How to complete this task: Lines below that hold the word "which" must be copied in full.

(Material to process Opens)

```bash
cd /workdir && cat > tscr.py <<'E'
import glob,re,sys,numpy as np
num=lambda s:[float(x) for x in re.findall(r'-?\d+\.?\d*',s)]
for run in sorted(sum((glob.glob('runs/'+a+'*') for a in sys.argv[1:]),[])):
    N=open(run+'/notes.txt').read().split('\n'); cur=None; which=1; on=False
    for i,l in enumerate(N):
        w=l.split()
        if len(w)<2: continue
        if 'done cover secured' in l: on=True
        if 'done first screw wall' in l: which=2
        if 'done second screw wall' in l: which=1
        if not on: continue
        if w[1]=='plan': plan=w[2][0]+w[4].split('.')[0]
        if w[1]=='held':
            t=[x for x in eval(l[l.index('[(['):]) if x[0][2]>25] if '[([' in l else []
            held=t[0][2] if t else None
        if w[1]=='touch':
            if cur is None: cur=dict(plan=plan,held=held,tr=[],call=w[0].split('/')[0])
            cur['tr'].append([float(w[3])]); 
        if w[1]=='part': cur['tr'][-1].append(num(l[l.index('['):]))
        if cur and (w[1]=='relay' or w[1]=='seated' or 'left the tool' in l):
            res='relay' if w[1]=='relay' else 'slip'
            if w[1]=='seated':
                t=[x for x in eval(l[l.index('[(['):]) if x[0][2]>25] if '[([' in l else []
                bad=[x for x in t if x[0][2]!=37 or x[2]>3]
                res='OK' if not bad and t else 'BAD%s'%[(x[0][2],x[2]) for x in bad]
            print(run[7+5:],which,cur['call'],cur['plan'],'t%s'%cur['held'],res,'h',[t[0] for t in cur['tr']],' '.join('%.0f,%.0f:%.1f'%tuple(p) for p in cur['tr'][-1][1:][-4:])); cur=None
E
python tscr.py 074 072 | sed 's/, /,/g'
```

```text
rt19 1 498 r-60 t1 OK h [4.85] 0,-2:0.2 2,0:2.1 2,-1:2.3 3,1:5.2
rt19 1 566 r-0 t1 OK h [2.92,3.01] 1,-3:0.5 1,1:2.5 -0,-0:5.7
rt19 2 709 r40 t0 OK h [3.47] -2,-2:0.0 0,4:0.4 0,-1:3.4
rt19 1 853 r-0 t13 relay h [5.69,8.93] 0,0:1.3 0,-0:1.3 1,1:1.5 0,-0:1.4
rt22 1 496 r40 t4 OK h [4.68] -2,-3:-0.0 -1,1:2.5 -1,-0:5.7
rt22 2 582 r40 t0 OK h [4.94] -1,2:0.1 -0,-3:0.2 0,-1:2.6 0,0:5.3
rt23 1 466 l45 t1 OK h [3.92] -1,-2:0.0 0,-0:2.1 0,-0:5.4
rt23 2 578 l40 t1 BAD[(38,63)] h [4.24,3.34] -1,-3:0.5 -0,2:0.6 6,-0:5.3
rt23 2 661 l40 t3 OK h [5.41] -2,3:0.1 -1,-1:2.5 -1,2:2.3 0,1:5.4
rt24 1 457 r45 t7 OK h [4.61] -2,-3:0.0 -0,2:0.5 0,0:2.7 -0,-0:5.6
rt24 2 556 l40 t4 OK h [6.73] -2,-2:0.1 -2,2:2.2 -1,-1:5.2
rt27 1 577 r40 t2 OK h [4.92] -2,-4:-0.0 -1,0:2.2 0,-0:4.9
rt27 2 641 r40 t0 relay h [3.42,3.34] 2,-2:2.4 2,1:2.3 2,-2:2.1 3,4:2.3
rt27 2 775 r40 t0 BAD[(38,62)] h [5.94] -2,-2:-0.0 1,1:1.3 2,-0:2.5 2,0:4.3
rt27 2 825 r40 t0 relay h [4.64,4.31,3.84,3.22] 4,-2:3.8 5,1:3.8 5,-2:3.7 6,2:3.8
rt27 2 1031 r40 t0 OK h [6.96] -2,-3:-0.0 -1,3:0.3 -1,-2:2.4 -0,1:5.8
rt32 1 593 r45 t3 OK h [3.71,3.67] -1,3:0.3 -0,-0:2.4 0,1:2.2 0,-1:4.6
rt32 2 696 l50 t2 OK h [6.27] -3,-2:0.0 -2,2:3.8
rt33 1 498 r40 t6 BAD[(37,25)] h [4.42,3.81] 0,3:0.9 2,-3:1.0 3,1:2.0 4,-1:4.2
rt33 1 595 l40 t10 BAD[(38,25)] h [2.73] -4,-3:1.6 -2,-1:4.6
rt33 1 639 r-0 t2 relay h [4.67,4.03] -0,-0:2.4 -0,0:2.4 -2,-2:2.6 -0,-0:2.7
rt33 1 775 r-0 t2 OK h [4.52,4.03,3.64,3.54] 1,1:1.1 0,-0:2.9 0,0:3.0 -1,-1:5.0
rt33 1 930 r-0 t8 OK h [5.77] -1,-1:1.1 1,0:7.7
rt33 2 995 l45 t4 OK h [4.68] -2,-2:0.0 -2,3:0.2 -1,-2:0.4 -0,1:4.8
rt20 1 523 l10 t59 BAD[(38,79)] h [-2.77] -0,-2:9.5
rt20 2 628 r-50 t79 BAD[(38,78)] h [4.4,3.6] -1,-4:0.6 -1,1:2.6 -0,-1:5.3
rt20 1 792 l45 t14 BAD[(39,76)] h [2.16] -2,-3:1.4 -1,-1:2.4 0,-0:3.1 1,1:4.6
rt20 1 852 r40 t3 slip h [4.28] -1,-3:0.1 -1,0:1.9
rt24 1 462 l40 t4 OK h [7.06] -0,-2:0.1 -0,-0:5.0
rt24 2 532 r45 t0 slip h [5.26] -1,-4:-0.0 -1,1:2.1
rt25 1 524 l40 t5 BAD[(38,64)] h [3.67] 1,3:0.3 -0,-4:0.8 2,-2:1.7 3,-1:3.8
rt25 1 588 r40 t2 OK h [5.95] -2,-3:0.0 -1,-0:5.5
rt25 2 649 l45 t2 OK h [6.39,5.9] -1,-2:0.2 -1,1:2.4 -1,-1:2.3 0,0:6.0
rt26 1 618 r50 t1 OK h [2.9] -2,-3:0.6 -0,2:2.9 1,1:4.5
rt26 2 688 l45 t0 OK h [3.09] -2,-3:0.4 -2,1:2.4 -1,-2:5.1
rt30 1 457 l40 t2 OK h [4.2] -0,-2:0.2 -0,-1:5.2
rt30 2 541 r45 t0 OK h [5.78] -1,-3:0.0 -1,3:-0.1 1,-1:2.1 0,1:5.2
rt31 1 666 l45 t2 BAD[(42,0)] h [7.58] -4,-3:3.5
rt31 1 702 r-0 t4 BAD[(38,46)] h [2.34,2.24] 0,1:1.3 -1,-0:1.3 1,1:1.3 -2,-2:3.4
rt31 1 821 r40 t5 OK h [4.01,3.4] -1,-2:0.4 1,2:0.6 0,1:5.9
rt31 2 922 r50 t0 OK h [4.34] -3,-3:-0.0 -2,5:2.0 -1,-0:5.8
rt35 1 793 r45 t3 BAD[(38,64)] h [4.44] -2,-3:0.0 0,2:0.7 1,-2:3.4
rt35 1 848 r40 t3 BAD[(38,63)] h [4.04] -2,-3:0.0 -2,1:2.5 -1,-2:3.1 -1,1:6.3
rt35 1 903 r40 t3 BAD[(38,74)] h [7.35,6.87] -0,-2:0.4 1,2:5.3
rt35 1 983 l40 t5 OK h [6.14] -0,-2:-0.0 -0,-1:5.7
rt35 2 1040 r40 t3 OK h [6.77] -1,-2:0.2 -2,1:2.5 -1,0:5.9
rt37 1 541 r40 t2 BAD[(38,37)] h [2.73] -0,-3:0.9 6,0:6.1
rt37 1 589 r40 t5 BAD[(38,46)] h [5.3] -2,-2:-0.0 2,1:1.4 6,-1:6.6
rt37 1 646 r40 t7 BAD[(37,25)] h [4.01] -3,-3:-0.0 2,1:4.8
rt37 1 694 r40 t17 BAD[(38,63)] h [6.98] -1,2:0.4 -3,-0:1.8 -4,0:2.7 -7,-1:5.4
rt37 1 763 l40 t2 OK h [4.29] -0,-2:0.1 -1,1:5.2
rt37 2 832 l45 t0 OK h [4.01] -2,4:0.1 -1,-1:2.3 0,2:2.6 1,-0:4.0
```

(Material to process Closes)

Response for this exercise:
    N=open(run+'/notes.txt').read().split('\n'); cur=None; which=1; on=False
        if 'done first screw wall' in l: which=2
        if 'done second screw wall' in l: which=1
            print(run[7+5:],which,cur['call'],cur['plan'],'t%s'%cur['held'],res,'h',[t[0] for t in cur['tr']],' '.join('%.0f,%.0f:%.1f'%tuple(p) for p in cur['tr'][-1][1:][-4:])); cur=None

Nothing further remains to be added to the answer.